Precisamos da coragem de novos profetas, defensores da vida, da igualdade e da fraternidade universal. Há dados com o ranking dos “mais ricos” ou “das empresas com maior lucro”. Não há primeiras páginas nem voz para a miséria de milhões a viver em barracas nos campos de refugiados, escondidos nas florestas ou confinados e amontoados em pequenos apartamentos.
Segundo os dados do Gabinete para a Coordenação de Assuntos Humanitários da ONU (OCHA), em 2019 havia 70,8 milhões de refugiados (1% da humanidade). Em 2021 cerca de 235 milhões de pessoas precisarão de assistência humanitária e proteção para sobreviver (3%). Há um aumento de 40% de pessoas vulneráveis em relação a 2020. A pobreza extrema aumentou pela primeira vez em 22 anos. Prevê-se que no final de 2021, cerca de 736 milhões de pessoas (10%) poderão estar em situação de pobreza extrema, a viver com menos de 1,60 euros por dia. Os planos de resposta visam chegar a 160 milhões de pessoas e têm um custo estimado de 35 mil milhões de dólares. Podemos perguntar: “E os restantes?”
Alguns estão ao nosso lado. Na cidade do Porto, só a “Porta Solidária” distribui mais de 600 refeições diárias. Instituições, Centros Sociais, paróquias e até pessoas individuais distribuem bens e fraternidade. Chegará esta boa vontade? Precisamos de muito mais. É necessário, como diz o Papa Francisco na Encíclica “Fratelli Tutti”, uma amizade social, uma fraternidade, também política, que mude as estruturas geradoras destes males.
Há mesmo urgência de uma “Fraternidade Universal”, de gente que grite, se necessário, em nome do pobre.
No início do cristianismo, S. Paulo escrevia que se “fez um” com todos: que se fez judeu com os judeus, grego com os gregos, tudo para todos (cf. 1 Cor 9, 19-22). Uma cultura a desenvolver, um autêntico princípio educativo para estas e as futuras gerações.

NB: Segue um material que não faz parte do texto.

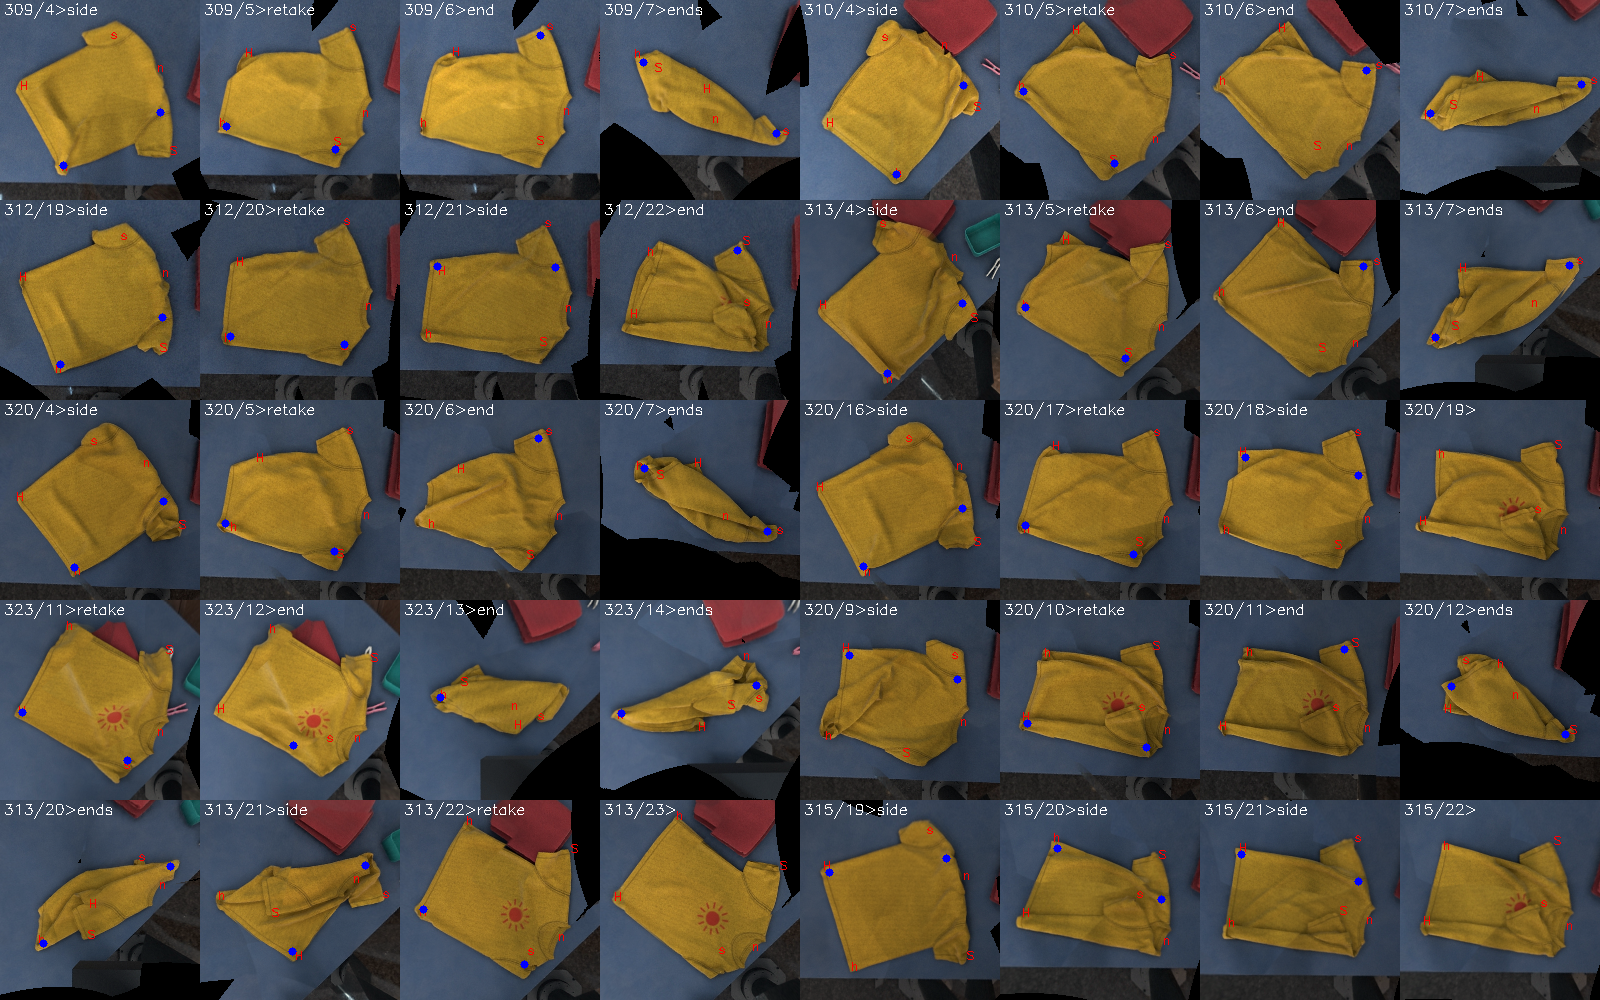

As Nações Unidas declararam o dia 4 de fevereiro Dia Internacional da Fraternidade Humana. Em 2021 foram distinguidos com o Prêmio Zayed 2021 para a Fraternidade Humana o Secretário-Geral da ONU, Antonio Guterres, e a ativista franco-marroquina Latifa Ibn Ziaten. Um católico e uma muçulmana, revelador do papel fundamental dos crentes.
Oxalá, cada um de nós, no próximo ano, mereça este mesmo prémio… pois precisamos de multiplicar os “profetas” da fraternidade universal. Urgentemente!